Genetically modified foods (GMO’s) pose a threat to some and offer a benefit to others. More professionally called genetically engineered foods, are they good or bad? If you want to choose up sides, there are the purists who believe that we should leave plants pretty much like God made them. You can go along with the granola crowd and push for healthy, all-natural, organic agriculture. On the other hand, you can side with the scientific experimenters that prefer to develop and add bug resistant genes into seed crops to keep the pests away. And, while they’re at it, they want to make the plants more productive with GMO’s in order to feed a starving world.

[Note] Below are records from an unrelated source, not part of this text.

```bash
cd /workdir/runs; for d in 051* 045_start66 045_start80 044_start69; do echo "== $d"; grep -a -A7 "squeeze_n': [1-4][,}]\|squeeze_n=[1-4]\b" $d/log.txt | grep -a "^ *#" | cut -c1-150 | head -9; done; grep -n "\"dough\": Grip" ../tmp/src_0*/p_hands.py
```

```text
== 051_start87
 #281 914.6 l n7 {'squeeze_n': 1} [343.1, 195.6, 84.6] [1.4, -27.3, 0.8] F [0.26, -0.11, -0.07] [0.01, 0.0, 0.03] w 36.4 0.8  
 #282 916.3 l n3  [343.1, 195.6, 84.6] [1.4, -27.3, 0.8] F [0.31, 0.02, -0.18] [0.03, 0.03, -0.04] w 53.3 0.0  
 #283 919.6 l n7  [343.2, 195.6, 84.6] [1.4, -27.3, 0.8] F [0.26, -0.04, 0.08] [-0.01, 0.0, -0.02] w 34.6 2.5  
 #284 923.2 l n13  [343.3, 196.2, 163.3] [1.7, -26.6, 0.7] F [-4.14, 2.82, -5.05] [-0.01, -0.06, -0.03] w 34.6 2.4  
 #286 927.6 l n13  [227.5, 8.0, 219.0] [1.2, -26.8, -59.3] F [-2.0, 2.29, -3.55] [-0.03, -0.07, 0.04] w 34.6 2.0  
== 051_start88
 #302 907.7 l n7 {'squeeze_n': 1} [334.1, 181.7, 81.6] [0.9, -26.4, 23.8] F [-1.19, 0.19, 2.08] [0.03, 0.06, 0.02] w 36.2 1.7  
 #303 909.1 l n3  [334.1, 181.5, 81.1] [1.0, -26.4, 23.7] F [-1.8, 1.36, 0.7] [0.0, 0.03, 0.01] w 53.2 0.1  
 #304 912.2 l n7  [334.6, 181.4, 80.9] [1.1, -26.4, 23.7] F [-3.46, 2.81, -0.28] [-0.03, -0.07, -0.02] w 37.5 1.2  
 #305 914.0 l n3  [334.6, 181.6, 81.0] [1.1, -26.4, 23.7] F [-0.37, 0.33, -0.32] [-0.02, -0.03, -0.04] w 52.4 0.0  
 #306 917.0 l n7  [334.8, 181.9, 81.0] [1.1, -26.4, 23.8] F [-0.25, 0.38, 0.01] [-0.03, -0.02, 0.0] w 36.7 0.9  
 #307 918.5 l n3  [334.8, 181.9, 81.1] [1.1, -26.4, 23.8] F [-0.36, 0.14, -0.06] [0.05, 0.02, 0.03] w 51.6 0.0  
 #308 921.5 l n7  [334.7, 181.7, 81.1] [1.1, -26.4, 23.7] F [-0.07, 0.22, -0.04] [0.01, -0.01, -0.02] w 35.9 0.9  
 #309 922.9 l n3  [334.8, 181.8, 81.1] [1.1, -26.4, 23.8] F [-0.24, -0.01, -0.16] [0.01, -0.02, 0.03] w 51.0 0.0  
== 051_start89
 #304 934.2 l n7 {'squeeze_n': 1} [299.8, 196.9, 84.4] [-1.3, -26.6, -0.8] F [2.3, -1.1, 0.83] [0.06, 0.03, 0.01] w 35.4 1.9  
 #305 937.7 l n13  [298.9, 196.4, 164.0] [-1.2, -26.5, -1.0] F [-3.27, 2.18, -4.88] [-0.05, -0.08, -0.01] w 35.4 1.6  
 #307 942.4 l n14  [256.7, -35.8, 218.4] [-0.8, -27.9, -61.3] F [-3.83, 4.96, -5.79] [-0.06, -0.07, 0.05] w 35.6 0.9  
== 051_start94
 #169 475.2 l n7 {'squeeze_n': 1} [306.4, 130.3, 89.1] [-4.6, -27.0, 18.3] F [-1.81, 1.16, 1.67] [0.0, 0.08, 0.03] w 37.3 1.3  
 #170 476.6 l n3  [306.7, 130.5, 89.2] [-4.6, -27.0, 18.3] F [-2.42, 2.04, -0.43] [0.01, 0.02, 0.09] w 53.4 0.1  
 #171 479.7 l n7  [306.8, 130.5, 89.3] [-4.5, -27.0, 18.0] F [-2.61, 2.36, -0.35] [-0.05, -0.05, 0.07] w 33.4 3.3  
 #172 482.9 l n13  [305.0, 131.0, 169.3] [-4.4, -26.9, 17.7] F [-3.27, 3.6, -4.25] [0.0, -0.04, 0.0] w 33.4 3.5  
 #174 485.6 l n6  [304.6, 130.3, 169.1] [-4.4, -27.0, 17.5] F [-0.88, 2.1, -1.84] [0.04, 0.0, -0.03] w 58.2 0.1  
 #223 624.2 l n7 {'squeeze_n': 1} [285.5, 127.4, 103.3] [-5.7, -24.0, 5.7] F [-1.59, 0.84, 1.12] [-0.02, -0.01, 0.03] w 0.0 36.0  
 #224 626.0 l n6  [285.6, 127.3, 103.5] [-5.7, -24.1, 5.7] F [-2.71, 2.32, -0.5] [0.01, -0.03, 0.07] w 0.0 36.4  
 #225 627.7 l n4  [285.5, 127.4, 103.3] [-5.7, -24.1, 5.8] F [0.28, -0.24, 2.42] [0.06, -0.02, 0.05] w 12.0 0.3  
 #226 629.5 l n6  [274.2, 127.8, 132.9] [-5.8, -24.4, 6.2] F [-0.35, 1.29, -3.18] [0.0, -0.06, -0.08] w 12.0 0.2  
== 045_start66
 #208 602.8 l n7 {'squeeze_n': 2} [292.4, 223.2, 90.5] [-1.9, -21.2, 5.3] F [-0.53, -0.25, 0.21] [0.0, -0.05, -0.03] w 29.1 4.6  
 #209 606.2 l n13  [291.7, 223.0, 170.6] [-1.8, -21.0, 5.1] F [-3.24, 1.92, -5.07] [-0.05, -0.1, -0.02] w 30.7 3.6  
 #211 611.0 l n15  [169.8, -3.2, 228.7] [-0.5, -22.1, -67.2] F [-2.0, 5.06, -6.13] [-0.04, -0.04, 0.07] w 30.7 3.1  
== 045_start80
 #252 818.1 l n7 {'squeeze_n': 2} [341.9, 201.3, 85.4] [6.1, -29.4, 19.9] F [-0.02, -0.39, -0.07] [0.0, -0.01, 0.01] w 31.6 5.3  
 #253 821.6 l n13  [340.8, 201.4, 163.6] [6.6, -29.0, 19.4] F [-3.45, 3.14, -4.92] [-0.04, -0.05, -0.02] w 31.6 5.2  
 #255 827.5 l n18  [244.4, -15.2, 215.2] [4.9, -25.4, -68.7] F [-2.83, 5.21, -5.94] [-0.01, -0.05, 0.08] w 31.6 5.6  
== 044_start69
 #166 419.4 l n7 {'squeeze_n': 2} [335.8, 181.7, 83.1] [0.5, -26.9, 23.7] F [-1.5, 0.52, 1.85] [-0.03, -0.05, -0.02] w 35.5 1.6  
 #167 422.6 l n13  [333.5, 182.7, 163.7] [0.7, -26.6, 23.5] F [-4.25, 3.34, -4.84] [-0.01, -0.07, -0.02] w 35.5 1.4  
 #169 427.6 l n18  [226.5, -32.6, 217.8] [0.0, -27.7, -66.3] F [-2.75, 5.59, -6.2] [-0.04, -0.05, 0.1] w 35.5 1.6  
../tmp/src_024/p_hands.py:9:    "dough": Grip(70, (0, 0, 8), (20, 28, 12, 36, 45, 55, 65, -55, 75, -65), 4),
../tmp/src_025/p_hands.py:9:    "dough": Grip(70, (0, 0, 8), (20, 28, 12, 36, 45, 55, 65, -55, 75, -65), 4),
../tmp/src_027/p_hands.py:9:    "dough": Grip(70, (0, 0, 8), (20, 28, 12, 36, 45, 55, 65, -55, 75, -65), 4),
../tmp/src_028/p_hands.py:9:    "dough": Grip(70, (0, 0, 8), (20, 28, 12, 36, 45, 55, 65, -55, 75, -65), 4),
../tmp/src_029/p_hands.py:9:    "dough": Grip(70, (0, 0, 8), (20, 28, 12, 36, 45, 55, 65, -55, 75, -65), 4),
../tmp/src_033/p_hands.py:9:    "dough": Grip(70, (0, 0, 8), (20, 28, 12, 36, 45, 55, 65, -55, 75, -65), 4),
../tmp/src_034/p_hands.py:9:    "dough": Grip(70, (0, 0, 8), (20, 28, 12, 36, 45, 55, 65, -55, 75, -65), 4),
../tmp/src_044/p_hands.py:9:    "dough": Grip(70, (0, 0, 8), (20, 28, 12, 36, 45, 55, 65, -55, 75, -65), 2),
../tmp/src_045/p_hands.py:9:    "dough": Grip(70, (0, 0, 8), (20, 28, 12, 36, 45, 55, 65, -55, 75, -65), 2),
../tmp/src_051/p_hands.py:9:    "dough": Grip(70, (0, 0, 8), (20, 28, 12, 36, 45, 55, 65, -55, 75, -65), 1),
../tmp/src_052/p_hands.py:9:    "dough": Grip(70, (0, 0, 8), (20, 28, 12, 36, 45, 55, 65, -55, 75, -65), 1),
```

In some circles, GMO’s can be a heated debate. A few countries, mostly European, will not even allow the sale of genetically engineered seed. In this country, the open debate centers on the subject of labelling. Reach for a pre-packaged food on the grocery shelf and look to see if it has a flag that says the product meets the standards of the Non-GMO Project. Sources say approximately 70% of our manufactured food items contain some genetically modified content. This is about your health. Like it or not, you place a vote for your side with each purchase at your local grocery. The most pronounced culprits with GMO’s, corn and soy, wind up in a lot of food. For instance, anything with high fructose corn syrup could be suspect. And certainly, if your soy sauce is not imported and comes from an organic source, you’re likely to entertain modified substances as well.
Testing GMO’s or Not?
The Food and Drug Administration has oversight for much of what we eat. In the case of genetically engineered food, manufacturers simply need to affirm to the regulators that they have tested only to see that there is no appreciable difference in the resulting fruit. Only their affirmation matters at this point. No comprehensive testing, clinical trials, or experiential surveying is required. You can read more on the topics in easily found articles on the Internet or in the many books lining the shelves of your favorite book store. If you haven’t considered what GMO’s mean to you and your family’s food, maybe you should. Let us know what you think. Leave a comment on this post.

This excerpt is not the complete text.